All cat parents indeed love their little ones madly. Every new trick, every display of affection, even the tender way they play and sleep, makes us sigh with pride and love. But, it’s also a reality that from time to time, or sometimes very often, certain attitudes drive us a little (or very) crazy, either because the cat is so independent that it doesn’t understand any rules or because the little fur ball is very needy and can’t seem to stop meowing. A cat meowing at night is one of the most common attitudes that can create problems.

Some of us have had to deal with a cat that, during the day, appears to be very lovely and quiet, but at night seems to be giving full concerts to the whole neighborhood. We know that the cat is a nocturnal animal by nature, but why do cats meow at night and have to be so noisy?

If your cat meows nonstop when everyone is sleeping, I suggest you explore this article, where I will tell you the reasons and, most importantly, the solutions to this minor but very annoying defect of your beloved cat.

Why does my cat meow at night? 4 top reasons

It’s important to remember there isn’t only 1 reason for a cat’s nighttime serenades. There are many reasons why your cat may be meowing at night. If you’re wondering why cats meow at night, read them all and see which one fits your cat’s environment better.

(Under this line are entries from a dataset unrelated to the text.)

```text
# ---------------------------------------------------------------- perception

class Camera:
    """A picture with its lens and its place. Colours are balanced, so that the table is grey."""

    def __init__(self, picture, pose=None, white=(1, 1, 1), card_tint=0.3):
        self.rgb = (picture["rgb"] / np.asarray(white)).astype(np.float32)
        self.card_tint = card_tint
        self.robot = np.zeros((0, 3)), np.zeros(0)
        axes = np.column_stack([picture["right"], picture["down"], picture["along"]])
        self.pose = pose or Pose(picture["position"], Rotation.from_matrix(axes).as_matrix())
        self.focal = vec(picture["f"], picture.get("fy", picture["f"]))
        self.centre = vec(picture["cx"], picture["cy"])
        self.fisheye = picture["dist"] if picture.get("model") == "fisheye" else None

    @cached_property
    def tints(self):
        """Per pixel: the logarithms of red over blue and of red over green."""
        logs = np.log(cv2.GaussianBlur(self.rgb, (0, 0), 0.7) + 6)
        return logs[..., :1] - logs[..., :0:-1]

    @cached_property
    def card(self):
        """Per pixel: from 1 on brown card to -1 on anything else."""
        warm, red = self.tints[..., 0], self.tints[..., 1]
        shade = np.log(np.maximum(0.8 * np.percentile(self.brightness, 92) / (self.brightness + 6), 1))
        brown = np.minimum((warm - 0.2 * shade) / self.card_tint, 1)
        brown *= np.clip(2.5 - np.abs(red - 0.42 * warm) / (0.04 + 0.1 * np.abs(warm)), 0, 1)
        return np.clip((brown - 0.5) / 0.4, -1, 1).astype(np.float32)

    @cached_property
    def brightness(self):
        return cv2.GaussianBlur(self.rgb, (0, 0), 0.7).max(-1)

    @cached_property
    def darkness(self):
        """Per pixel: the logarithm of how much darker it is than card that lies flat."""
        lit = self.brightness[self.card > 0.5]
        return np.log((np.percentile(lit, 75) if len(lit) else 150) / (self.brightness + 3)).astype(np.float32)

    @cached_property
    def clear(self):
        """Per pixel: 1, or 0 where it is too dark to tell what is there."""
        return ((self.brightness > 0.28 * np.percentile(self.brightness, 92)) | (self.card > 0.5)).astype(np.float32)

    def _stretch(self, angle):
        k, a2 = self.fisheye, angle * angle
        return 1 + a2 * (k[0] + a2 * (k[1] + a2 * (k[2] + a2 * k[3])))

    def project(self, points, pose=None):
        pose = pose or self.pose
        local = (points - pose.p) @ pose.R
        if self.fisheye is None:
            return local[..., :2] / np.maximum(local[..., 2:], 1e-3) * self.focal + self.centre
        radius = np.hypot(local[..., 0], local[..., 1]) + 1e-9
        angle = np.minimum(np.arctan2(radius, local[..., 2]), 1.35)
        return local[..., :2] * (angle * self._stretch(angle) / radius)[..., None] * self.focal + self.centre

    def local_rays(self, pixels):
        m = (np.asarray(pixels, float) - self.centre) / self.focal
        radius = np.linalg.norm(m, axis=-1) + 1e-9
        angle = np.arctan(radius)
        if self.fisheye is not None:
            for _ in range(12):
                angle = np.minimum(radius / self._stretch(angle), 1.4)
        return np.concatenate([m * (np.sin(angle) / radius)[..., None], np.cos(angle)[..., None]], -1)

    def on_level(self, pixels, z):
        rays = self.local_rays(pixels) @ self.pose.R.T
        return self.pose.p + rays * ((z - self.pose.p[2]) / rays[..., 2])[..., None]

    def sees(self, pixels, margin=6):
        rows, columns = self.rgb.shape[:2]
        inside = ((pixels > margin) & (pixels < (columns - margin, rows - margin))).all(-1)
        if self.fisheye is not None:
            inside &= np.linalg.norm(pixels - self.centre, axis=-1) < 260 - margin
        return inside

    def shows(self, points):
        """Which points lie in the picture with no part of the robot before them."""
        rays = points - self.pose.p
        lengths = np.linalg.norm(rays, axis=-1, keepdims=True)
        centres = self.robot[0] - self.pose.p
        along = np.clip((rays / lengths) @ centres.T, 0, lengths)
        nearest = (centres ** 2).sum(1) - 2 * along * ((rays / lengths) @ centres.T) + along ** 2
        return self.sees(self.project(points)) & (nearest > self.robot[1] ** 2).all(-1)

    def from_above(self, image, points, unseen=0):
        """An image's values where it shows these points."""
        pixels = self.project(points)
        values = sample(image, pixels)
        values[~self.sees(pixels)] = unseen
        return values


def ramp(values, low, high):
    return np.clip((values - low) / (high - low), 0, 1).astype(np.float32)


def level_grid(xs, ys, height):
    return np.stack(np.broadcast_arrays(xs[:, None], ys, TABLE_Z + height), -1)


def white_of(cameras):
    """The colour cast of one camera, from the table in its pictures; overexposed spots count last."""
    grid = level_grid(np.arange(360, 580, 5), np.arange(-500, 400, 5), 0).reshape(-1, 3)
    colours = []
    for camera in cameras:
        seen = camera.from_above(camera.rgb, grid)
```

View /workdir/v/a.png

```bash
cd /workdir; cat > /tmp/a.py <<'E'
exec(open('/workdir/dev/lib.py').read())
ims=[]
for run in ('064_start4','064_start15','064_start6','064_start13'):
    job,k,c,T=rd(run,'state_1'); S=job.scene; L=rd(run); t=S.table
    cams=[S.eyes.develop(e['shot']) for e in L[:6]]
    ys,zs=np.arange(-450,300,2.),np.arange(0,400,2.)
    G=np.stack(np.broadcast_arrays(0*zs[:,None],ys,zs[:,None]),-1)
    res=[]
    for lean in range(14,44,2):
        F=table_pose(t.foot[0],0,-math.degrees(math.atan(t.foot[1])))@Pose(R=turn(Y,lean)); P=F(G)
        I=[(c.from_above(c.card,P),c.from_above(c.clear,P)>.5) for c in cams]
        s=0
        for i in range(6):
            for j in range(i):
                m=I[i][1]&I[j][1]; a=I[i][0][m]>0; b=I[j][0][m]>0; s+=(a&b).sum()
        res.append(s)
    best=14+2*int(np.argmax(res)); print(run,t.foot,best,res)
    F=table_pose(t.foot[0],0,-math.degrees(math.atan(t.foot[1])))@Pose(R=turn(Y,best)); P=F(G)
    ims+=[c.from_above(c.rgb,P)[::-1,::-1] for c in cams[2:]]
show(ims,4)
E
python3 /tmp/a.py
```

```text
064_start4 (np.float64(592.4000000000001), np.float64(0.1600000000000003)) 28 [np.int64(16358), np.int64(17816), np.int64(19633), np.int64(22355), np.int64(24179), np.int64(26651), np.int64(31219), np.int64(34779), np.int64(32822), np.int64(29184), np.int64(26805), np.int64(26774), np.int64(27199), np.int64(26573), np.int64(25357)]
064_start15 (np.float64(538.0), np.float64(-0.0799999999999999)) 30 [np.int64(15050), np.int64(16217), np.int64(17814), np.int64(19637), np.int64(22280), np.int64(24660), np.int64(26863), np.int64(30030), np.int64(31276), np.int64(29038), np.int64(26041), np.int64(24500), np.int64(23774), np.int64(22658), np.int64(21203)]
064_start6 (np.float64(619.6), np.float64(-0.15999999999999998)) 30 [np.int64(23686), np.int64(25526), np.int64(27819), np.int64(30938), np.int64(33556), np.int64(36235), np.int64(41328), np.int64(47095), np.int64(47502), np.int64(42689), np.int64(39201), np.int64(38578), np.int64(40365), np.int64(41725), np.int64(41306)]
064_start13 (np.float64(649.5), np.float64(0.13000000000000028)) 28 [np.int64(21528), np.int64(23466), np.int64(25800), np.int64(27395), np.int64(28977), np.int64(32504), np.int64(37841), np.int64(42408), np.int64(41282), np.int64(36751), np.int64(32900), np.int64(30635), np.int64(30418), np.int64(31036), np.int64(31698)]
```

Here are the most common reasons:

1. Your nocturnal cat is bored

Although cats sleep approximately 16 hours a day, they don’t sleep straight through; they take naps after a nap, which is why they don’t sleep all night as we do. Now imagine you are very friendly and talkative and have to spend 6 or 8 hours in silence every night, lying in bed and looking at the ceiling. How boring, right? Well, that could be happening to your cat.

cat meowing at night - bored

Cats get bored quickly, so an awake cat must be playing or watching something entertaining. Otherwise, it will complain. If your cat meows a lot at night, it may be calling for your attention, petting and play sessions, or maybe even food to eliminate the dreadful boredom.


If you want your cat to go to bed at the same time as you and spend more time sleeping rather than meowing, try to keep her awake during the day, so your cat will be tired at night. This effort will take several days, but trust me,  it is possible to adjust your cat’s sleep routine, especially when she is a kitten.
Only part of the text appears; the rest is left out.